Reporter: Rahma Anjaeni | Editor: Herlina Kartika Dewi
KONTAN.CO.ID - JAKARTA. Kementerian Keuangan (Kemenkeu) telah memperlebar defisit Anggaran Pendapatan dan Belanja Negara (APBN) 2020 menjadi 6,27% terhadap Produk Domestik Bruto (PDB). Secara nominal, defisit APBN tahun ini melebar menjadi Rp 1.028,5 triliun dari proyeksi defisit sebelumnya yang sebesar Rp 852,9 triliun.
Berdasarkan draf kajian Kemenkeu berjudul Skema Pemulihan Ekonomi Nasional yang diperoleh Kontan.co.id, untuk menutup defisit tersebut pemerintah akan menerbitkan utang baru dengan total nilai Rp 1.485,6 triliun. Utang baru tersebut berupa penerbitan Surat Berharga Negara (SBN) untuk kebutuhan sepanjang tahun ini.
Baca Juga: Pada minggu ketiga Mei 2020, BI membeli Rp 1,18 triliun SBN di pasar perdana
Rencananya, penerbitan SBN ini akan dilakukan secara keseluruhan, baik melalui lelang di pasar domestik, ritel, private placement, dan SBN valuta asing (valas).
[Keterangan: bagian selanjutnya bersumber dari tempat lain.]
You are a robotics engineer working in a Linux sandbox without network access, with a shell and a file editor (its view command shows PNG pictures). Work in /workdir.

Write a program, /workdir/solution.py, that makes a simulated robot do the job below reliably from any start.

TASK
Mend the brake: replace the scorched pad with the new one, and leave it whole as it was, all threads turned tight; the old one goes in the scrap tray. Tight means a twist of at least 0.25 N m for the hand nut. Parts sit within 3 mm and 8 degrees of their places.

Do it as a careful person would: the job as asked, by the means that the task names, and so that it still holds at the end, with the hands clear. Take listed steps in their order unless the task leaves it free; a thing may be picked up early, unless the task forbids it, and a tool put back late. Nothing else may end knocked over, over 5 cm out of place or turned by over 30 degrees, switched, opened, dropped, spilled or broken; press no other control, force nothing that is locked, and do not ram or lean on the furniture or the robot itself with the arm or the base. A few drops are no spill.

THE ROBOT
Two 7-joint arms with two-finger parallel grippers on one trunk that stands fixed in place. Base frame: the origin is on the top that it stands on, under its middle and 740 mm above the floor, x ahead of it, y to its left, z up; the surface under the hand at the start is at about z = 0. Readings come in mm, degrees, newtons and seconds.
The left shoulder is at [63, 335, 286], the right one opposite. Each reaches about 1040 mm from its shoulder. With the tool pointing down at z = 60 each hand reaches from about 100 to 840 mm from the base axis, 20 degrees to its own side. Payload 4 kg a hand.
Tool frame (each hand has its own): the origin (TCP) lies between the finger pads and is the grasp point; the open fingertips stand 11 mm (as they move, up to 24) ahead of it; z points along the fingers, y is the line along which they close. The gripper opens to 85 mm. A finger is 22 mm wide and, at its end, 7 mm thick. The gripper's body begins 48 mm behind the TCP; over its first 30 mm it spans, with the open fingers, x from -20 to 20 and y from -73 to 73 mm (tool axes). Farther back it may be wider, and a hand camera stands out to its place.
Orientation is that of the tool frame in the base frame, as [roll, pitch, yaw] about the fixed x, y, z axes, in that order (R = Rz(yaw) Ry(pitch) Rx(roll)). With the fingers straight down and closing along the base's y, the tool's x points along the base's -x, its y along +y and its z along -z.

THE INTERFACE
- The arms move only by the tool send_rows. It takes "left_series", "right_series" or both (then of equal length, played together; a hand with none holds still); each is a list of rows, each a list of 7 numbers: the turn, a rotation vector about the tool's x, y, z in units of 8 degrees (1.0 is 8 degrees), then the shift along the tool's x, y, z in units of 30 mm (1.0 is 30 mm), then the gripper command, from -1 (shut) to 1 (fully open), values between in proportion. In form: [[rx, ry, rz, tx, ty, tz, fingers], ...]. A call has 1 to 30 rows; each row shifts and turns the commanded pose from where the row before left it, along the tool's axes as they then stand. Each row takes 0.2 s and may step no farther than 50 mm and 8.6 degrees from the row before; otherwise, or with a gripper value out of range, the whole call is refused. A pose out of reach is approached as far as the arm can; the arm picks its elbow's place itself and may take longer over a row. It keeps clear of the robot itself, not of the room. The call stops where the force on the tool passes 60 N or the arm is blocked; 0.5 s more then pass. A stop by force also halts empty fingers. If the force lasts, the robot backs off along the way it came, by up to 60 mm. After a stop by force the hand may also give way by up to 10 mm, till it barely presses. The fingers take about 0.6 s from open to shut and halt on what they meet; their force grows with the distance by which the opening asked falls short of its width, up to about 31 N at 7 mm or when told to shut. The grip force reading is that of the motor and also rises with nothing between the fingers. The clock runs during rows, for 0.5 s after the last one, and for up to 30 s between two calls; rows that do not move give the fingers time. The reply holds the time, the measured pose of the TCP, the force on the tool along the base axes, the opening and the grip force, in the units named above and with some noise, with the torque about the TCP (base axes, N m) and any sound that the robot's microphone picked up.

Direktur Surat Utang Negara (SUN) Direktorat Jenderal Pembiayaan dan Pengelolaan Risiko (DJJPR) Kemenkeu Deni Ridwan mengatakan, rencana penerbitan SBN ritel di tahun ini sekitar Rp 40 triliun-Rp 60 triliun. Jumlah tersebut, masih sama seperti rencana penerbitan awal yang ditetapkan pemerintah untuk tahun ini.
"Penentuan porsi penerbitan SBN ritel mempertimbangkan berbagai aspek, seperti aspek demand," ujar Deni kepada Kontan.co.id, Senin (1/6).
Seperti diketahui SBN untuk investor ritel adalah produk investasi yang diterbitkan oleh pemerintah Indonesia dan dijual kepada individu Warga Negara Indonesia (WNI) melalui agen penjual.
SBN ritel ini terdiri atas dua jenis, yaitu konvensional dan syariah. Untuk konvensional dikenal dengan Obligasi Negara Ritel (ORI) dan Savings Bond Ritel (SBR), sedangkan untuk jenis syariah adalah Sukuk Negara Ritel (SR) dan Sukuk Negara Tabungan (ST).